Sunday, February 26, 2017

Document Based Questions in the History Classroom

More important in my secondary history class than actually teaching history is teaching my students how to critically think. To have may students "think like historians" is the #1 goal. One of the strategies I consistently use are Document Based Questions,  otherwise known as "DBQ's".
Document Based Questions are either an essay (sometimes even a paragraph), or a series of short-answer questions. Students support their claims by providing evidence from a group of documents - either primary or secondary sources. In my classroom I try to incorporate DBQ's as much a possible. I created this helpful handout for my students that takes them step-by-step through the process of writing a DBQ essay. Get it FREE by clicking HERE!

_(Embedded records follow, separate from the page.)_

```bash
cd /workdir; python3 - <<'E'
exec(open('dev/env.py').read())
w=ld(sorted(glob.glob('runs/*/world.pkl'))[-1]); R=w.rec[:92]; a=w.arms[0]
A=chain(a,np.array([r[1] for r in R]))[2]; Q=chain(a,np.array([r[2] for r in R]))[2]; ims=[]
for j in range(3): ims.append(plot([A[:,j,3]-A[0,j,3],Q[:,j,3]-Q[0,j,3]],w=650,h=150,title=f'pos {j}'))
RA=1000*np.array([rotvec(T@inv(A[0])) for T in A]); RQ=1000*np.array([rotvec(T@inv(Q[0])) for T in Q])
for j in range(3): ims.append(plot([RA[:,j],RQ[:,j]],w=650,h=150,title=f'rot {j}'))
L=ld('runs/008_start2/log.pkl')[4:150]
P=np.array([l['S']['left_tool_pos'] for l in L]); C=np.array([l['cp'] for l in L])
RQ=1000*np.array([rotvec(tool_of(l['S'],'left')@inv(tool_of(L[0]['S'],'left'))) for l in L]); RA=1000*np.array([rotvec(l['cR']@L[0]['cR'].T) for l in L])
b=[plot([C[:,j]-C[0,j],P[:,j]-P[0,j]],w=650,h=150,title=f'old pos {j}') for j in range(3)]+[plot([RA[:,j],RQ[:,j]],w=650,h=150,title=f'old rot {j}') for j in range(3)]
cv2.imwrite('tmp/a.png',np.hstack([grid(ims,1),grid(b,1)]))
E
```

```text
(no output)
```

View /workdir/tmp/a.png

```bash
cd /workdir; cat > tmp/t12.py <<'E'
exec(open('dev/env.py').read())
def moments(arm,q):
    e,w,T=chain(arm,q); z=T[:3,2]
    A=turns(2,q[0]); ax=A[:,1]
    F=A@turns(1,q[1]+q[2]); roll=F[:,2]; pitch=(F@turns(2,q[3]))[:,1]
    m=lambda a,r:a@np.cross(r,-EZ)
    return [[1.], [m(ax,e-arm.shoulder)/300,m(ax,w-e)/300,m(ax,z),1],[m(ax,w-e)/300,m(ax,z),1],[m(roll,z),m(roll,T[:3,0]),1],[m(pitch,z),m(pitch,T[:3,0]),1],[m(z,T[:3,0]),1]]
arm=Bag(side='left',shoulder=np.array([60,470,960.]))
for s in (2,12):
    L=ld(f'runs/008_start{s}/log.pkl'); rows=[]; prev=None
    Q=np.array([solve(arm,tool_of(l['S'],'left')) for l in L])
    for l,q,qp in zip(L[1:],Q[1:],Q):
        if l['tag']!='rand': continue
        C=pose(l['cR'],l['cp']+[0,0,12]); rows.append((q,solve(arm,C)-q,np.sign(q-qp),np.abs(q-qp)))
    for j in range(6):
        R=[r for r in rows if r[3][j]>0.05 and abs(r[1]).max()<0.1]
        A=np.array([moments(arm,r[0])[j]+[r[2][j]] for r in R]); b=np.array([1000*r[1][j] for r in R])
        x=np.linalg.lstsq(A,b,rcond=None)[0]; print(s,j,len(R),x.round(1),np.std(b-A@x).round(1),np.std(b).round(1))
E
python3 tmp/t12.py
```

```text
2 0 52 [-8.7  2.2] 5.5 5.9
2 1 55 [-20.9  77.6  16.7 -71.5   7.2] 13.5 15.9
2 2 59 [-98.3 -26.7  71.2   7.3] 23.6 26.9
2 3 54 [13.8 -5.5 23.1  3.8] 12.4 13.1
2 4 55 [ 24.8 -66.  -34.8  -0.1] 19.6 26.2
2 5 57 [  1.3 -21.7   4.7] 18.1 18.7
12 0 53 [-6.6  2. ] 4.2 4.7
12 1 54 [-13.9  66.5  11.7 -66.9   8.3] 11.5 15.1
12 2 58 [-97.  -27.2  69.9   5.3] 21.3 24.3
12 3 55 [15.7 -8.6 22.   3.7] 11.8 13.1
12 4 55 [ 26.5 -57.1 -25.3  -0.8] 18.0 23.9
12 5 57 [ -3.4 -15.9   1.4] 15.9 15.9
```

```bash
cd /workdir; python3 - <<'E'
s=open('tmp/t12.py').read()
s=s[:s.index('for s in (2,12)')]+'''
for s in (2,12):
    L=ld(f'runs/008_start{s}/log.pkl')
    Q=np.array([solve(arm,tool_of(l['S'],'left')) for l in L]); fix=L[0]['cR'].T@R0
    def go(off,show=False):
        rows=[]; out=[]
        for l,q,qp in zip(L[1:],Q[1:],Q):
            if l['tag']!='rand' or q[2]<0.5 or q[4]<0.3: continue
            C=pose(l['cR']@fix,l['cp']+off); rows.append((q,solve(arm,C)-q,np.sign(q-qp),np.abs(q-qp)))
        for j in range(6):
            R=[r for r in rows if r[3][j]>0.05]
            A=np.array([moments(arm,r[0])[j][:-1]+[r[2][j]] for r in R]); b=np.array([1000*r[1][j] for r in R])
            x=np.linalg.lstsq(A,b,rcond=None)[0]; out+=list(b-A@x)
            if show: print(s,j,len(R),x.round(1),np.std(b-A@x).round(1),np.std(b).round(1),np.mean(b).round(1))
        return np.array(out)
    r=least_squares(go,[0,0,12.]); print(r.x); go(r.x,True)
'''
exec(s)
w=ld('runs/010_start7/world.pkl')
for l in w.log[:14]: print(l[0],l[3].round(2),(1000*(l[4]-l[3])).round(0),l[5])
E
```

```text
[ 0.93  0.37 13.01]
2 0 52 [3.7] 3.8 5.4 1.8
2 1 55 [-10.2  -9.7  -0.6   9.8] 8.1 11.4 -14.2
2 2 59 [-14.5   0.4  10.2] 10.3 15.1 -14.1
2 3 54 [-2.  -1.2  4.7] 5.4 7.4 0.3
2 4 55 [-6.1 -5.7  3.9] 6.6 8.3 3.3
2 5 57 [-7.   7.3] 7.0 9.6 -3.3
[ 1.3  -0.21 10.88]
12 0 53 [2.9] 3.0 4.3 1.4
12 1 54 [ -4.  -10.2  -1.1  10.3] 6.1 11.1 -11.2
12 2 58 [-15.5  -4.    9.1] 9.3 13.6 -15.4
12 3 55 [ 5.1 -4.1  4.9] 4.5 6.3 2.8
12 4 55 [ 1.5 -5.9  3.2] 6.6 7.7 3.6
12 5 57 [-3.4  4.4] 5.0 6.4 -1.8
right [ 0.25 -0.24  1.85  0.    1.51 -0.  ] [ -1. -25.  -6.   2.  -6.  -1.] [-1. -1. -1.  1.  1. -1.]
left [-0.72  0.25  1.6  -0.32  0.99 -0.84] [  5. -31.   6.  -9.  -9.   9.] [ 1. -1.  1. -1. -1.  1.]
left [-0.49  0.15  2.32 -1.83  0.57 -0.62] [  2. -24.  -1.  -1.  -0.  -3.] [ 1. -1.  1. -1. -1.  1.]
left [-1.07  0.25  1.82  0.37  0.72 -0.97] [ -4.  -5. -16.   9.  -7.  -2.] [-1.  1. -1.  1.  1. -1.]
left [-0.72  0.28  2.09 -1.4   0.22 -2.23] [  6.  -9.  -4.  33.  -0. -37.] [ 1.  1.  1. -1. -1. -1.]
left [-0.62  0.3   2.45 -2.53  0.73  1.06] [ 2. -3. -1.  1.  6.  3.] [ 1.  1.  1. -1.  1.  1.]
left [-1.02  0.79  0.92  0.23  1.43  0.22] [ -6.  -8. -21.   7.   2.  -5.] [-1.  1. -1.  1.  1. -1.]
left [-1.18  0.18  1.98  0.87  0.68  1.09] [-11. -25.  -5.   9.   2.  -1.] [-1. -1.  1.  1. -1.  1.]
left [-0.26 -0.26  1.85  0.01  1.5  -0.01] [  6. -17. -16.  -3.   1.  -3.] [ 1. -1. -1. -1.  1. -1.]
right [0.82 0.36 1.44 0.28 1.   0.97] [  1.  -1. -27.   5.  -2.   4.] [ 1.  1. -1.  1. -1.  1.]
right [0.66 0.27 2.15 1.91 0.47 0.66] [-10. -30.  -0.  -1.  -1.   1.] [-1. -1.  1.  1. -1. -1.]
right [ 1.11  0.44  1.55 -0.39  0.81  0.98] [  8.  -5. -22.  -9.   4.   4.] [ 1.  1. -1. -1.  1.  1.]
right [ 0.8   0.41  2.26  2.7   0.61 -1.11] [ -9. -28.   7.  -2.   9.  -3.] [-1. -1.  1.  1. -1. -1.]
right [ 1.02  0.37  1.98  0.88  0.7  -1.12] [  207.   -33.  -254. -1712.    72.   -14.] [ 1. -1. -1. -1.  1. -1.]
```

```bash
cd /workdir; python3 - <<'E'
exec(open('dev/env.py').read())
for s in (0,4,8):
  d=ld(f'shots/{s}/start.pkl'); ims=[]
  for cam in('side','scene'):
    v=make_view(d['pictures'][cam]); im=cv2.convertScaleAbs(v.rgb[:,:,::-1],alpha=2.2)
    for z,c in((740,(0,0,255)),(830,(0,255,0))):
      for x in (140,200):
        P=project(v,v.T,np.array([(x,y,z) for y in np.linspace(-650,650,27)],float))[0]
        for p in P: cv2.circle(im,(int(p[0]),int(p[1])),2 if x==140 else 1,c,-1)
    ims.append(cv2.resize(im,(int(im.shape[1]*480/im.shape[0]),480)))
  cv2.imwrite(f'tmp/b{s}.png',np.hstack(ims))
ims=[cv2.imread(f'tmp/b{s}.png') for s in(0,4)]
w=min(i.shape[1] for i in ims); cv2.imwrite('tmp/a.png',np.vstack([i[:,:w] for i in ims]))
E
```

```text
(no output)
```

Here are just a few examples of DBQ's I use in my classroom:

Do you use DBQ's in your classroom?

Happy Teaching!

Monday, February 20, 2017

Fun Facts About U.S. Presidents

What better day than "President's Day" to write about Presidential fun facts! But first, a little about the holiday itself - President's Day was first established in 1885 in recognition of George Washington's birthday. Actually, it's still officially called "Washington's Birthday" by the Federal Government. It is always celebrated on the third Monday in February.

Now for the fun facts -  Your students might get a kick out of them! 
1. The Capital of Liberia was named after President James Monroe. Since Monroe was a big supporter of colonization of Liberia, they decided to name the capital after him.
2. Andrew Jackson taught his Parrot to curse. It actually cursed so much during Jackson's funeral the parrot had to be removed.
3. The phrase "OK" became popular because of President Van Buren. Many of his supporters joined groups called "O.K." clubs, named after the town he was from, "Old Kinderhook" in New York. The term "OK" came to mean "all right".
4. The "S" in Harry S Truman doesn't stand for anything. That's why it doesn't have a period after it.
5. President Bush Sr vomited on the Prime Minister of Japan. Bad sushi?
6. Eisenhower was the only U.S. President to serve in both World War I and World War II.
7. The "Teddy Bear" was named after "Teddy" Roosevelt after a toy company created a stuffed bear in response to Roosevelt refusing to shoot a bear cub.
8. Gerald Ford worked as a model during college.
9. President Kennedy was the first president to be born in the 20th Century and the first Catholic President.
10. Barack Obama's name means, "one who is blessed" in Swahili.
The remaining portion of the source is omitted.